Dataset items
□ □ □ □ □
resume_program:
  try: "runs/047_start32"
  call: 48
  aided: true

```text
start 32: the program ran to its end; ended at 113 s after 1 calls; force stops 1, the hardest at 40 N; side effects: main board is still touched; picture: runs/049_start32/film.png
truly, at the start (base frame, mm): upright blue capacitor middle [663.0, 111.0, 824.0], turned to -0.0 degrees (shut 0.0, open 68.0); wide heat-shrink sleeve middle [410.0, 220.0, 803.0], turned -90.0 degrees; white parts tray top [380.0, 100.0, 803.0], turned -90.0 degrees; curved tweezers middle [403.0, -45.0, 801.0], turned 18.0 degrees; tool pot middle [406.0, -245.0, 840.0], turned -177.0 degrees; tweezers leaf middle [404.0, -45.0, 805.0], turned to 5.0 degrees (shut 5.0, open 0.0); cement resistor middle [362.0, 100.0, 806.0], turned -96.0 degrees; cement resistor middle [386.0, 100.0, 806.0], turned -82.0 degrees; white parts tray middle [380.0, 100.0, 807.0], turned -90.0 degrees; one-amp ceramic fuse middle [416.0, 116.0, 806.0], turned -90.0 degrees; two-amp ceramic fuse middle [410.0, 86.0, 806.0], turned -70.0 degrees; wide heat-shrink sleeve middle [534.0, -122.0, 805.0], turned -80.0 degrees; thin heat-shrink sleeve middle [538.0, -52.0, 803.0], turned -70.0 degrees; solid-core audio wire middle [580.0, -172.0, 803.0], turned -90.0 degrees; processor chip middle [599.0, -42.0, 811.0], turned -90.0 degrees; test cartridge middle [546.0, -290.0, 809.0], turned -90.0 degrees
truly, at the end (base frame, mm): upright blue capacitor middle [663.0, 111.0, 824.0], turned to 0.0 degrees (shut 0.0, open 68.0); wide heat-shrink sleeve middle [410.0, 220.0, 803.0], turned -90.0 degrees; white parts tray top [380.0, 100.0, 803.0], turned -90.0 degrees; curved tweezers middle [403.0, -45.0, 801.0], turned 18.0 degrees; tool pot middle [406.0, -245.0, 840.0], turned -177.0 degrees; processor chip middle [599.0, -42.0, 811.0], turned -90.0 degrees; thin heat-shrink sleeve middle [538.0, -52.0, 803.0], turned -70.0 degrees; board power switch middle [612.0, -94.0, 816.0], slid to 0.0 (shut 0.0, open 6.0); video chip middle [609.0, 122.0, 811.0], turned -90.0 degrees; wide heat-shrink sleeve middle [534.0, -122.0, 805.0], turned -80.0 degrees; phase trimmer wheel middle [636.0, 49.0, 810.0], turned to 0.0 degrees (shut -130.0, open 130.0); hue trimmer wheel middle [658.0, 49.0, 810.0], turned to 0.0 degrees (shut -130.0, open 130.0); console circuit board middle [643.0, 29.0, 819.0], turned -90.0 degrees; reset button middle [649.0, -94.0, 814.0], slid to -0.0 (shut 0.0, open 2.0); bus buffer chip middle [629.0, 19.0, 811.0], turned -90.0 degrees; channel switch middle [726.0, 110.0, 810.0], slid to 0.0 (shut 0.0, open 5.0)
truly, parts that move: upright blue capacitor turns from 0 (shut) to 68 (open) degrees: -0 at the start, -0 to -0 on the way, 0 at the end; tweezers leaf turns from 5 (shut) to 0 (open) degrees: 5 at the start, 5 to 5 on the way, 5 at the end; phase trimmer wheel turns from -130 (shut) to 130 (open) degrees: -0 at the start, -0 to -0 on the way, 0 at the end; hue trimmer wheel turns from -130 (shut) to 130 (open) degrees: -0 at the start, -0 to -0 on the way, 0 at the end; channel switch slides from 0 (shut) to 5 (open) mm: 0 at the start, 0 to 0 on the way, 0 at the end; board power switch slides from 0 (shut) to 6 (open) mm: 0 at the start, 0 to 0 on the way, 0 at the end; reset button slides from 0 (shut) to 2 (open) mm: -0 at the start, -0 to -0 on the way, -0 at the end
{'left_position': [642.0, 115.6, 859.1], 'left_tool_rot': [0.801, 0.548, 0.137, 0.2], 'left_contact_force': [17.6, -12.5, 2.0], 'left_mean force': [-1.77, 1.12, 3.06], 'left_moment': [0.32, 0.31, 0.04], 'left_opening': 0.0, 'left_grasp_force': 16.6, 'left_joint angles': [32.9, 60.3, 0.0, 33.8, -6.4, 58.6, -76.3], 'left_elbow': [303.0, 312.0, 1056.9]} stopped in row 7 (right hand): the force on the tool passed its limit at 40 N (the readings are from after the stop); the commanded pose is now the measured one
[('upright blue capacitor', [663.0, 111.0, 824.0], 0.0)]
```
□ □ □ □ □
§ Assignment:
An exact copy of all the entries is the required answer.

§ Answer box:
resume_program:
  try: "runs/047_start32"
  call: 48
  aided: true

```text
start 32: the program ran to its end; ended at 113 s after 1 calls; force stops 1, the hardest at 40 N; side effects: main board is still touched; picture: runs/049_start32/film.png
truly, at the start (base frame, mm): upright blue capacitor middle [663.0, 111.0, 824.0], turned to -0.0 degrees (shut 0.0, open 68.0); wide heat-shrink sleeve middle [410.0, 220.0, 803.0], turned -90.0 degrees; white parts tray top [380.0, 100.0, 803.0], turned -90.0 degrees; curved tweezers middle [403.0, -45.0, 801.0], turned 18.0 degrees; tool pot middle [406.0, -245.0, 840.0], turned -177.0 degrees; tweezers leaf middle [404.0, -45.0, 805.0], turned to 5.0 degrees (shut 5.0, open 0.0); cement resistor middle [362.0, 100.0, 806.0], turned -96.0 degrees; cement resistor middle [386.0, 100.0, 806.0], turned -82.0 degrees; white parts tray middle [380.0, 100.0, 807.0], turned -90.0 degrees; one-amp ceramic fuse middle [416.0, 116.0, 806.0], turned -90.0 degrees; two-amp ceramic fuse middle [410.0, 86.0, 806.0], turned -70.0 degrees; wide heat-shrink sleeve middle [534.0, -122.0, 805.0], turned -80.0 degrees; thin heat-shrink sleeve middle [538.0, -52.0, 803.0], turned -70.0 degrees; solid-core audio wire middle [580.0, -172.0, 803.0], turned -90.0 degrees; processor chip middle [599.0, -42.0, 811.0], turned -90.0 degrees; test cartridge middle [546.0, -290.0, 809.0], turned -90.0 degrees
truly, at the end (base frame, mm): upright blue capacitor middle [663.0, 111.0, 824.0], turned to 0.0 degrees (shut 0.0, open 68.0); wide heat-shrink sleeve middle [410.0, 220.0, 803.0], turned -90.0 degrees; white parts tray top [380.0, 100.0, 803.0], turned -90.0 degrees; curved tweezers middle [403.0, -45.0, 801.0], turned 18.0 degrees; tool pot middle [406.0, -245.0, 840.0], turned -177.0 degrees; processor chip middle [599.0, -42.0, 811.0], turned -90.0 degrees; thin heat-shrink sleeve middle [538.0, -52.0, 803.0], turned -70.0 degrees; board power switch middle [612.0, -94.0, 816.0], slid to 0.0 (shut 0.0, open 6.0); video chip middle [609.0, 122.0, 811.0], turned -90.0 degrees; wide heat-shrink sleeve middle [534.0, -122.0, 805.0], turned -80.0 degrees; phase trimmer wheel middle [636.0, 49.0, 810.0], turned to 0.0 degrees (shut -130.0, open 130.0); hue trimmer wheel middle [658.0, 49.0, 810.0], turned to 0.0 degrees (shut -130.0, open 130.0); console circuit board middle [643.0, 29.0, 819.0], turned -90.0 degrees; reset button middle [649.0, -94.0, 814.0], slid to -0.0 (shut 0.0, open 2.0); bus buffer chip middle [629.0, 19.0, 811.0], turned -90.0 degrees; channel switch middle [726.0, 110.0, 810.0], slid to 0.0 (shut 0.0, open 5.0)
truly, parts that move: upright blue capacitor turns from 0 (shut) to 68 (open) degrees: -0 at the start, -0 to -0 on the way, 0 at the end; tweezers leaf turns from 5 (shut) to 0 (open) degrees: 5 at the start, 5 to 5 on the way, 5 at the end; phase trimmer wheel turns from -130 (shut) to 130 (open) degrees: -0 at the start, -0 to -0 on the way, 0 at the end; hue trimmer wheel turns from -130 (shut) to 130 (open) degrees: -0 at the start, -0 to -0 on the way, 0 at the end; channel switch slides from 0 (shut) to 5 (open) mm: 0 at the start, 0 to 0 on the way, 0 at the end; board power switch slides from 0 (shut) to 6 (open) mm: 0 at the start, 0 to 0 on the way, 0 at the end; reset button slides from 0 (shut) to 2 (open) mm: -0 at the start, -0 to -0 on the way, -0 at the end
{'left_position': [642.0, 115.6, 859.1], 'left_tool_rot': [0.801, 0.548, 0.137, 0.2], 'left_contact_force': [17.6, -12.5, 2.0], 'left_mean force': [-1.77, 1.12, 3.06], 'left_moment': [0.32, 0.31, 0.04], 'left_opening': 0.0, 'left_grasp_force': 16.6, 'left_joint angles': [32.9, 60.3, 0.0, 33.8, -6.4, 58.6, -76.3], 'left_elbow': [303.0, 312.0, 1056.9]} stopped in row 7 (right hand): the force on the tool passed its limit at 40 N (the readings are from after the stop); the commanded pose is now the measured one
[('upright blue capacitor', [663.0, 111.0, 824.0], 0.0)]
```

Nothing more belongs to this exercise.